How video compression works
Science & Technology
Introduction
Video compression is a crucial technology that enables the efficient transmission and storage of video data. In this article, we will explore the main principles of video compression using the widely-used H.264/AVC codec as a prime example.
Understanding Digital Images and Video
Digital images are composed of pixels, with each pixel's color represented using the RGB (Red, Green, Blue) model. Each primary color consists of 8 bits, resulting in 24 bits of information needed to transmit a single pixel. For instance, a full HD resolution image, which is commonly used, without any compression, requires approximately 50 megabits of data to transmit.
Considering that a standard streamed video contains about 25 frames per second, the uncompressed data rate escalates to 1.2 gigabits per second. Such high data transmission rates are not feasible, especially when the average internet data transfer speed reported at the end of 2023 was only 85 megabits per second.
The YUV Color Space
With the advent of color television, the YUV color space model became prevalent for video transmission and storage. This model employs three components:
- Y (luminance)
- Cr (chrominance)
- Cb (chrominance)
Each component also comprises 8 bits of information. The YUV model recognizes that humans are less sensitive to color details compared to brightness, and it allows for various chroma subsampling formats. The most common format, 4:2:0, transmits the luminance information fully while only half of the color samples are transmitted. Although this leads to some data loss, the difference may not be perceptible to the human eye.
Transmitting full HD video at 25 frames per second using this method requires about 600 megabits per second, still a significant amount of data, but much more manageable than the raw RGB method.
The Role of Encoders in Compression
To significantly reduce the size of video data while preserving high quality, encoders are utilized. For example, one second of full HD video compressed with an H.264/AVC encoder only requires 6 to 8 megabits per second, making it about 200 times less than without compression.
The core compression principle of any encoder lies in predicting video frames and transmitting the differences between the predicted and original frames. The efficiency of this compression process highly depends on the effectiveness of the prediction algorithms.
Frame Prediction Techniques
The H.264/AVC encoder operates by partitioning frames into microblocks, with a maximum size of 16x16 pixels. More complex areas can be divided further into smaller blocks of 4x4 pixels.
There are two types of prediction employed:
Intra Prediction (Spatial): The encoder looks at neighboring blocks within the same frame to create a prediction. Various modes, such as DC prediction and angular prediction, are utilized depending on the specifics of the blocks.
Inter Prediction (Temporal): The encoder searches for similar blocks in previous or subsequent frames. This type of prediction can be unidirectional or bidirectional, allowing for more advanced referencing.
Residual Information and Encoding
After predicting the frames, the encoder compares the predicted frame with the original frame and stores the differences, known as residual information. This information is transformed into frequency data through a discrete cosine transform, breaking it down into coefficients.
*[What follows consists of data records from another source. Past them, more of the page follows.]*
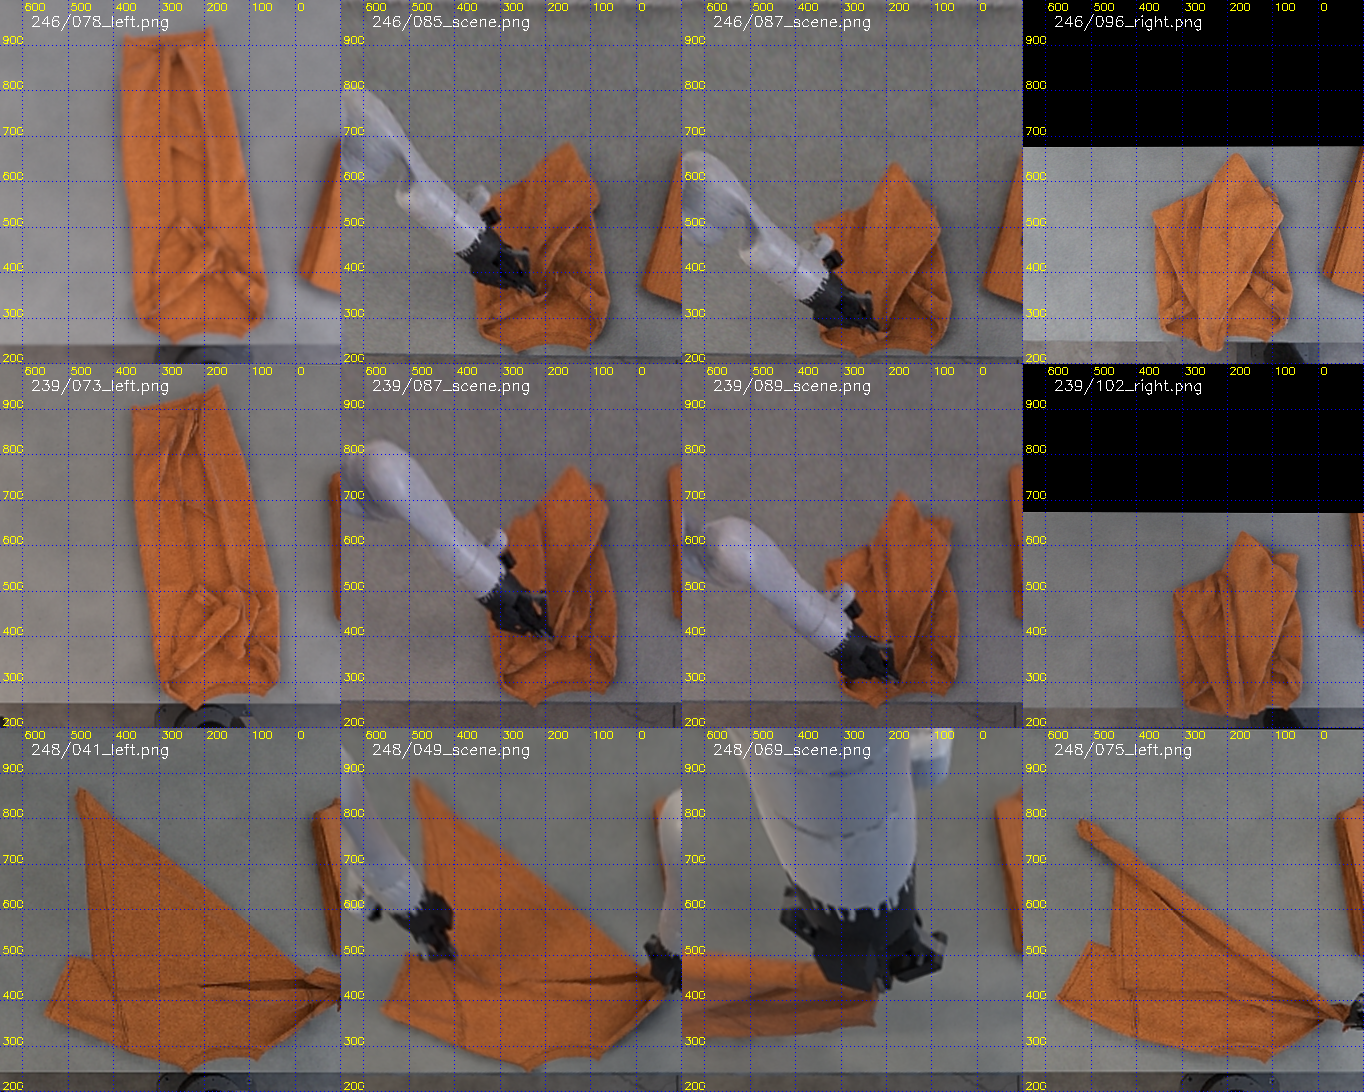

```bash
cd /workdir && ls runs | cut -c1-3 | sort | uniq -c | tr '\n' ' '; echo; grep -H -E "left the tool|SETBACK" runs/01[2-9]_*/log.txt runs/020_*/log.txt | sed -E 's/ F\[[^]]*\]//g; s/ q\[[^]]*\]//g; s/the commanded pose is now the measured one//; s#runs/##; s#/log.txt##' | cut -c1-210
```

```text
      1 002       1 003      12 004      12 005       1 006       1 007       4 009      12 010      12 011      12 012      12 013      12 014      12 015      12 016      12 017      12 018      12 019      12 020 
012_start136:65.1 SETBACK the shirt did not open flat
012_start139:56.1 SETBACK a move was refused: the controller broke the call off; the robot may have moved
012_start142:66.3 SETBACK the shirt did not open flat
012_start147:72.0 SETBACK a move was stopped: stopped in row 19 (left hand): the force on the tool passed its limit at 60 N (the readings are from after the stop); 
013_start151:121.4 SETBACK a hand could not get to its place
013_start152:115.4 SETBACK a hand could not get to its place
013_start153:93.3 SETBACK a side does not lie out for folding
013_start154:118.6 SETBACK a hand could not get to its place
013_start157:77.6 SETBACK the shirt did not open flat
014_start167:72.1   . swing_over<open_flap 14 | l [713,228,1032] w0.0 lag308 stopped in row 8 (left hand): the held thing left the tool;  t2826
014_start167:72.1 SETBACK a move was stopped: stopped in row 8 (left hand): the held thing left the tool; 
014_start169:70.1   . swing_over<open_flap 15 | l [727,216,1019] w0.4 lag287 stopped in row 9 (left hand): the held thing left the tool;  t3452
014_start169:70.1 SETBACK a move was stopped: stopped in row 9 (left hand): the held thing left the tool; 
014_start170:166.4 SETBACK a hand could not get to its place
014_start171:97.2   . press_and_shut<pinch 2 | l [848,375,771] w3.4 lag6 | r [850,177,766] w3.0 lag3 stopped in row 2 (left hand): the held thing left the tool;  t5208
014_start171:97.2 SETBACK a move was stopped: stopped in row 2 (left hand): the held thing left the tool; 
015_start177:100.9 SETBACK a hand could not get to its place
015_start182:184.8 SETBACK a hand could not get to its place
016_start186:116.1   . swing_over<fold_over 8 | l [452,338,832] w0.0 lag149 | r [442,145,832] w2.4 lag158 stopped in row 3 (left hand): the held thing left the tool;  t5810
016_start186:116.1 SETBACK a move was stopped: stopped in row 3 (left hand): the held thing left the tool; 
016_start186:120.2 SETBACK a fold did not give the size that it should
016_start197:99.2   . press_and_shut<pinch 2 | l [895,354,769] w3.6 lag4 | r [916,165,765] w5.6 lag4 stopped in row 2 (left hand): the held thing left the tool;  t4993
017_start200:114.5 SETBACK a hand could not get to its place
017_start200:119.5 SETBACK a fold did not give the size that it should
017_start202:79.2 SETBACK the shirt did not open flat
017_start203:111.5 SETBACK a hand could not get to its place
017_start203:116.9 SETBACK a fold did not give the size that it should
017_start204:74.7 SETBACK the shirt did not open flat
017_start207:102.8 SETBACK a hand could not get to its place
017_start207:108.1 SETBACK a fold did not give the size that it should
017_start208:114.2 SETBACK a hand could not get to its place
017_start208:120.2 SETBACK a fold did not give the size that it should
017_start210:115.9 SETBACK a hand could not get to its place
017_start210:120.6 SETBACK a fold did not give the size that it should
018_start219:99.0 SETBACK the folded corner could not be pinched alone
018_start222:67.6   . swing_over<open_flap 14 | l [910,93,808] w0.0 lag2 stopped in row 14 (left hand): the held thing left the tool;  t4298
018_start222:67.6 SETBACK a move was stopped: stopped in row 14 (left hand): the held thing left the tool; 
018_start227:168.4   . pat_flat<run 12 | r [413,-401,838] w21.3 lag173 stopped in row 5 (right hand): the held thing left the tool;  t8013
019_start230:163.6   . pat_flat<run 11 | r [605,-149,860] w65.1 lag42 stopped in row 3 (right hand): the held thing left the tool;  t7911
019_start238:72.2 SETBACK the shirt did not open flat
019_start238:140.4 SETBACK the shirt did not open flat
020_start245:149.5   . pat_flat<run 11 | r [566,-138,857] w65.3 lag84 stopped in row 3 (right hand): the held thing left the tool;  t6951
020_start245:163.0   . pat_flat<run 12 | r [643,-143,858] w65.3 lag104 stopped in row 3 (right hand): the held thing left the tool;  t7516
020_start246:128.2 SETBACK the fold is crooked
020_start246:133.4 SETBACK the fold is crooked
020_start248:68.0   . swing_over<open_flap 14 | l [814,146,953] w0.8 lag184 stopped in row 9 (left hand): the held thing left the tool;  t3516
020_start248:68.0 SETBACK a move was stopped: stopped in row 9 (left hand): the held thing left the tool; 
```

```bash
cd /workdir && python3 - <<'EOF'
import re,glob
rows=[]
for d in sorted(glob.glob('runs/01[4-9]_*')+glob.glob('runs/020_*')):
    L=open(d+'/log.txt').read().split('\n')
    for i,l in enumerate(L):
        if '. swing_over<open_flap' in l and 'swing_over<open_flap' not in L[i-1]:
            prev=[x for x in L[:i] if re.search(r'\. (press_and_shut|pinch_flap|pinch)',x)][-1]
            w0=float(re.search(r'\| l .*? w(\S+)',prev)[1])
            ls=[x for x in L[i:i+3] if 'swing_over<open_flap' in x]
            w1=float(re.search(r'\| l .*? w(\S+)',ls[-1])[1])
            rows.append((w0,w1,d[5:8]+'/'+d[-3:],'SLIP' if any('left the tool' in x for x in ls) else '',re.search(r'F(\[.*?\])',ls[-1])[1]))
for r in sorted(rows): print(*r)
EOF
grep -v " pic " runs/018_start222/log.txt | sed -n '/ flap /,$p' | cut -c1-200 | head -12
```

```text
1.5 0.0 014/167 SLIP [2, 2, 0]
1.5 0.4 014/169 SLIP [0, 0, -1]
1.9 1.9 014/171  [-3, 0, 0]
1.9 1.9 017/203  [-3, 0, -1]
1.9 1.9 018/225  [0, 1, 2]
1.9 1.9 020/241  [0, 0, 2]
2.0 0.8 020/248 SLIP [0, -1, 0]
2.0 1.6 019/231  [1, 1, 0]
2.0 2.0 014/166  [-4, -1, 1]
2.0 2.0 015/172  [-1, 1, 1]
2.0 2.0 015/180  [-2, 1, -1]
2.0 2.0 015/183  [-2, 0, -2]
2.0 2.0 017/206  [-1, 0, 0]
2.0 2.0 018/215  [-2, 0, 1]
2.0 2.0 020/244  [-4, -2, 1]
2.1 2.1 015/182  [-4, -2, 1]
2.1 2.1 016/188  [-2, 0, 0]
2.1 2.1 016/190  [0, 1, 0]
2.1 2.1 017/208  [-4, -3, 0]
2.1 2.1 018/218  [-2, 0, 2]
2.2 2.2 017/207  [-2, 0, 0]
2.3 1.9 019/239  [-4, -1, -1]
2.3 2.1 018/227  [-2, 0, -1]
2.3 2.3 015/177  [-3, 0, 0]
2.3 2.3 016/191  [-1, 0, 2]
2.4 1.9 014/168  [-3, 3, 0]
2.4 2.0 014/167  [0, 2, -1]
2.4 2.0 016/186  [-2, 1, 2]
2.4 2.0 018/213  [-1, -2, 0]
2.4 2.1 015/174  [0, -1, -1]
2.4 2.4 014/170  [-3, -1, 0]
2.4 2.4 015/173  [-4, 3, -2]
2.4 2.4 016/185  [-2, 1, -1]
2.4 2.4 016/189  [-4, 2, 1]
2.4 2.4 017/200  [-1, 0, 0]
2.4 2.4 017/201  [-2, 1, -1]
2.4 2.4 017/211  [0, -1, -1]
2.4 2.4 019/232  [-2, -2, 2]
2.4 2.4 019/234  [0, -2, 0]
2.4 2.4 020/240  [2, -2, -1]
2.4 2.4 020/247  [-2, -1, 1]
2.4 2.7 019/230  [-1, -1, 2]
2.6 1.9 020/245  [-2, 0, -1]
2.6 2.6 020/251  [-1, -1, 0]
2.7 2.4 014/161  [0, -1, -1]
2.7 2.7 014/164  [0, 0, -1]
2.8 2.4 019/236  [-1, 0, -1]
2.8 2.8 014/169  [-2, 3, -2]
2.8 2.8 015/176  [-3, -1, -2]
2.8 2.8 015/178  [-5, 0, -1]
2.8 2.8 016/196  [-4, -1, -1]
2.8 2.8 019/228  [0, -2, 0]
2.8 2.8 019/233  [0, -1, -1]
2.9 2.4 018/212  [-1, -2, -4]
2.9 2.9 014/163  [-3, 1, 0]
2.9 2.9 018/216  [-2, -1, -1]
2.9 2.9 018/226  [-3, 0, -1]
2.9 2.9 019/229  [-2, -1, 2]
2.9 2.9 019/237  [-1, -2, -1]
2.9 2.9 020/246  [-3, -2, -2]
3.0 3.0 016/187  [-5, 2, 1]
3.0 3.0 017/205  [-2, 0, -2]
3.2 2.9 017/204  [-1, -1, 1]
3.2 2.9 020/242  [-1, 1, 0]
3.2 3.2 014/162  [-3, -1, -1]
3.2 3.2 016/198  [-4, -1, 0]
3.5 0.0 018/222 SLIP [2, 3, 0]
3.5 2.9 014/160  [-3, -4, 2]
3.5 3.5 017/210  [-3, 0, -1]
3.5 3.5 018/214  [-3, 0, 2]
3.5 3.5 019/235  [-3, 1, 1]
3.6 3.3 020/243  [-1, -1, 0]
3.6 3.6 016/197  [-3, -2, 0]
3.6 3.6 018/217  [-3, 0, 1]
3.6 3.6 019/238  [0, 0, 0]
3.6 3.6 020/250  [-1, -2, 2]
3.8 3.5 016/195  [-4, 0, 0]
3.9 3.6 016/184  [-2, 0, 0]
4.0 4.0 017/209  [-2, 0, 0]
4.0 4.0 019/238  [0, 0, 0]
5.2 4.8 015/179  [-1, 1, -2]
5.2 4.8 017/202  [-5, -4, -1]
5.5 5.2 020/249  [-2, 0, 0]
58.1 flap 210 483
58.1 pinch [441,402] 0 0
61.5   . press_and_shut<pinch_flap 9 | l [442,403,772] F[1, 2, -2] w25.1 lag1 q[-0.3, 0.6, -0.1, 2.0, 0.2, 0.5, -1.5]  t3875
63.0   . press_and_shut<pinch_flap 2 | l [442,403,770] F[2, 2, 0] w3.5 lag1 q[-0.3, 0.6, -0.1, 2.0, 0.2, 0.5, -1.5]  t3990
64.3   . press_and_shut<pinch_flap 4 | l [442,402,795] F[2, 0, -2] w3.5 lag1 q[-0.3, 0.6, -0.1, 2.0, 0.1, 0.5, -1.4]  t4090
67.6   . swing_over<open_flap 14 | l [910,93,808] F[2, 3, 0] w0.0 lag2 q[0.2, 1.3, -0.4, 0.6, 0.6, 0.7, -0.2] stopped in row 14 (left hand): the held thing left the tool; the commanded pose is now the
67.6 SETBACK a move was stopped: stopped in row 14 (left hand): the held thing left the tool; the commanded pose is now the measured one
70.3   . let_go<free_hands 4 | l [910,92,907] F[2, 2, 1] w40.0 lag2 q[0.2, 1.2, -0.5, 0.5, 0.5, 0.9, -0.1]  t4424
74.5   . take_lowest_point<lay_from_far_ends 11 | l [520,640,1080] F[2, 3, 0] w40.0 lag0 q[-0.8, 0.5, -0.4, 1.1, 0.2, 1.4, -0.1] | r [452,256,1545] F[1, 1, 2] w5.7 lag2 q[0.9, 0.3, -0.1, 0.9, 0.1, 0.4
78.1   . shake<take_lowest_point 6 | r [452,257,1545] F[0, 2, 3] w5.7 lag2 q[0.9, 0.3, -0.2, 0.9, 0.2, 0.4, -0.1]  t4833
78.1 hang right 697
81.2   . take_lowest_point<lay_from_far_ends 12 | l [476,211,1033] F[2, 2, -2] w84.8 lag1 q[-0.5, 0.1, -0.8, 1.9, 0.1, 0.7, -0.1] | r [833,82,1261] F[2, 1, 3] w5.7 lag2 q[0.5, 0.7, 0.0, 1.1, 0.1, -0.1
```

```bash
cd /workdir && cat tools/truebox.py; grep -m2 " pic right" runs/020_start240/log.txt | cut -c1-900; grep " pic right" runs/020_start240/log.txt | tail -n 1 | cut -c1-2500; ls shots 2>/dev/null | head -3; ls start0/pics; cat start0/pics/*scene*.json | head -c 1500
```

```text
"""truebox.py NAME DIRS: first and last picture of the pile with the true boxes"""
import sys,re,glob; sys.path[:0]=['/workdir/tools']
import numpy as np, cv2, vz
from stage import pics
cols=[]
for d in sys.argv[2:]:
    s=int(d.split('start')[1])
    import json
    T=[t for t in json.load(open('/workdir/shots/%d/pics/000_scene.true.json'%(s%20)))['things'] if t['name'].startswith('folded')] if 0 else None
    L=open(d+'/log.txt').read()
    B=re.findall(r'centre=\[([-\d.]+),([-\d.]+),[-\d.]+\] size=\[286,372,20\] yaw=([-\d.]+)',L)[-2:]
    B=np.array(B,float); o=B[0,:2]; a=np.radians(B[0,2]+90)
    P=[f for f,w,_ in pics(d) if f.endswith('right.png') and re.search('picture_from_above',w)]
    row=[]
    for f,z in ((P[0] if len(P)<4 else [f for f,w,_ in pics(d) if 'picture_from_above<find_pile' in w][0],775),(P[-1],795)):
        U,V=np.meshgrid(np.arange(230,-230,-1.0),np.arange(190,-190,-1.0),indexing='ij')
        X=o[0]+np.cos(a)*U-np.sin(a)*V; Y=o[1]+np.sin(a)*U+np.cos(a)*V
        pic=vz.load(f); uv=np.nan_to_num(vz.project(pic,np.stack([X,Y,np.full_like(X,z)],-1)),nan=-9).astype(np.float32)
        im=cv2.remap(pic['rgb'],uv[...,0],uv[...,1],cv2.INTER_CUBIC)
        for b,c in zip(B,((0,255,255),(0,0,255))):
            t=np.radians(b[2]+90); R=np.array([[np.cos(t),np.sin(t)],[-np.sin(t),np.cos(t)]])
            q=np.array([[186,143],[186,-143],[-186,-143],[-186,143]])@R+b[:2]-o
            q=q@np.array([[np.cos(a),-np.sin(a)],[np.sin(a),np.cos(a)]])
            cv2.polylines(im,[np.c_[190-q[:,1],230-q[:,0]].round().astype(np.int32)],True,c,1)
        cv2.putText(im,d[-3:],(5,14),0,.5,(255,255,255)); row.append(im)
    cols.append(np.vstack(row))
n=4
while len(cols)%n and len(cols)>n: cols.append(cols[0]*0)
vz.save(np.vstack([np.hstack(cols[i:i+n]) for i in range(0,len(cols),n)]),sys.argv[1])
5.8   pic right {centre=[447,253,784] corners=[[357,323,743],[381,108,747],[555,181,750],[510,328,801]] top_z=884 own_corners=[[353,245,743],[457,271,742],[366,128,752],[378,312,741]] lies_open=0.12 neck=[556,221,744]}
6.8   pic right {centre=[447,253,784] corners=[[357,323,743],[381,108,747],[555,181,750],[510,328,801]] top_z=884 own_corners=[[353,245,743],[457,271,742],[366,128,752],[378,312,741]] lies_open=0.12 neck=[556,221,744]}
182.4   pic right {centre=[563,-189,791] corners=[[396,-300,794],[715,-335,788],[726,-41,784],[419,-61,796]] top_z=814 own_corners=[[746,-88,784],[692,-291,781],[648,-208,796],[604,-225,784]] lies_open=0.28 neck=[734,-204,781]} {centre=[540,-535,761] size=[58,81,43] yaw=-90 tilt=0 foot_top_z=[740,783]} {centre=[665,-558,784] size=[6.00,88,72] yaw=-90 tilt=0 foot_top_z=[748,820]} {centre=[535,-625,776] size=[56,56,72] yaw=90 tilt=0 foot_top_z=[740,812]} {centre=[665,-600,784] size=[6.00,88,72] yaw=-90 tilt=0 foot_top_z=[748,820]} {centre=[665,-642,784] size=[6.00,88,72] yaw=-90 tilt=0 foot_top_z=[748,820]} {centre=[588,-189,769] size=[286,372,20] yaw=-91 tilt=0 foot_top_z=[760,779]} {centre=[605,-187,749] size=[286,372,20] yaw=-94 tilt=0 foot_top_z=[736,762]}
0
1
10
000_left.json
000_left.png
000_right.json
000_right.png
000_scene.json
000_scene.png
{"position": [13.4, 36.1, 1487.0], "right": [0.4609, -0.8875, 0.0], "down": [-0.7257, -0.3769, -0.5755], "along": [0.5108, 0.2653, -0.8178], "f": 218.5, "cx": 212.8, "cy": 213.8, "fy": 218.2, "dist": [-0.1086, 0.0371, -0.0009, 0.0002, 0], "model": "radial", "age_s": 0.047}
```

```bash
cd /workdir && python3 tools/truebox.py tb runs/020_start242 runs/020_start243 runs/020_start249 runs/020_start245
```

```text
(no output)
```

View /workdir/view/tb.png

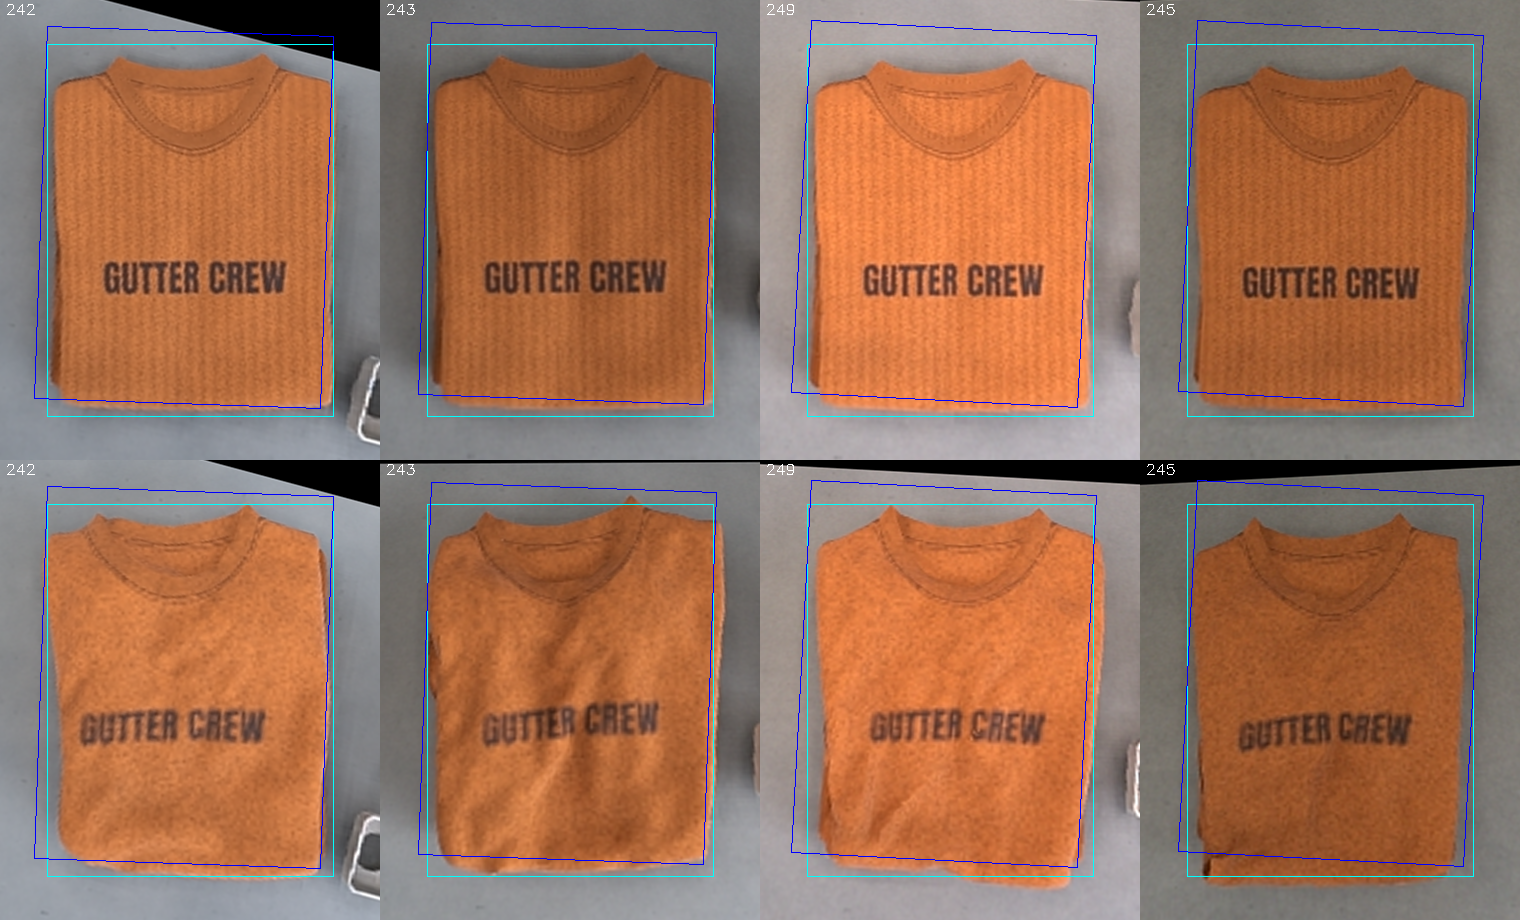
To reduce data further, quantization is employed, where coefficients are divided by an integer, creating numerous zeros and negligible values. At the final encoding stage, the quantized coefficients undergo entropy encoding to match frequent values with shorter code words.
Decoding Process
The decoding process reverses the operations performed by the encoder, reconstructing the uncompressed YUV frames. These frames are then converted back to RGB for display.
Conclusion
Modern encoders leverage more sophisticated techniques in frame partitioning, prediction, and redundancy elimination for better compression efficiency. The principles described in this article can be applied to other codecs as well and form a solid foundation for understanding video compression technology.
Keywords
- Video Compression
- H.264/AVC Codec
- RGB Model
- Full HD Resolution
- YUV Color Space
- Chroma Subsampling
- Frame Prediction
- Intra Prediction
- Inter Prediction
- Residual Information
- Quantization
- Entropy Encoding
FAQ
Q1: What is video compression?
A1: Video compression is a process that reduces the amount of data required to store or transmit video files while retaining acceptable quality.
Q2: How does the H.264 codec reduce data size?
A2: The H.264 codec compresses video by using techniques such as frame prediction, spatial and temporal compression, and quantization to minimize data while maintaining quality.
Q3: What is the difference between intra and inter prediction?
A3: Intra prediction refers to predicting a block using information from neighboring blocks within the same frame, while inter prediction uses information from other frames.
Q4: What is quantization in video encoding?
A4: Quantization is the process of reducing the precision of the coefficients derived from the discrete cosine transform, which helps in minimizing data size by discarding less significant values.
Q5: What are residuals in video compression?
A5: Residuals are the differences between the predicted frame and the original frame, which are stored and processed to reconstruct the final video output.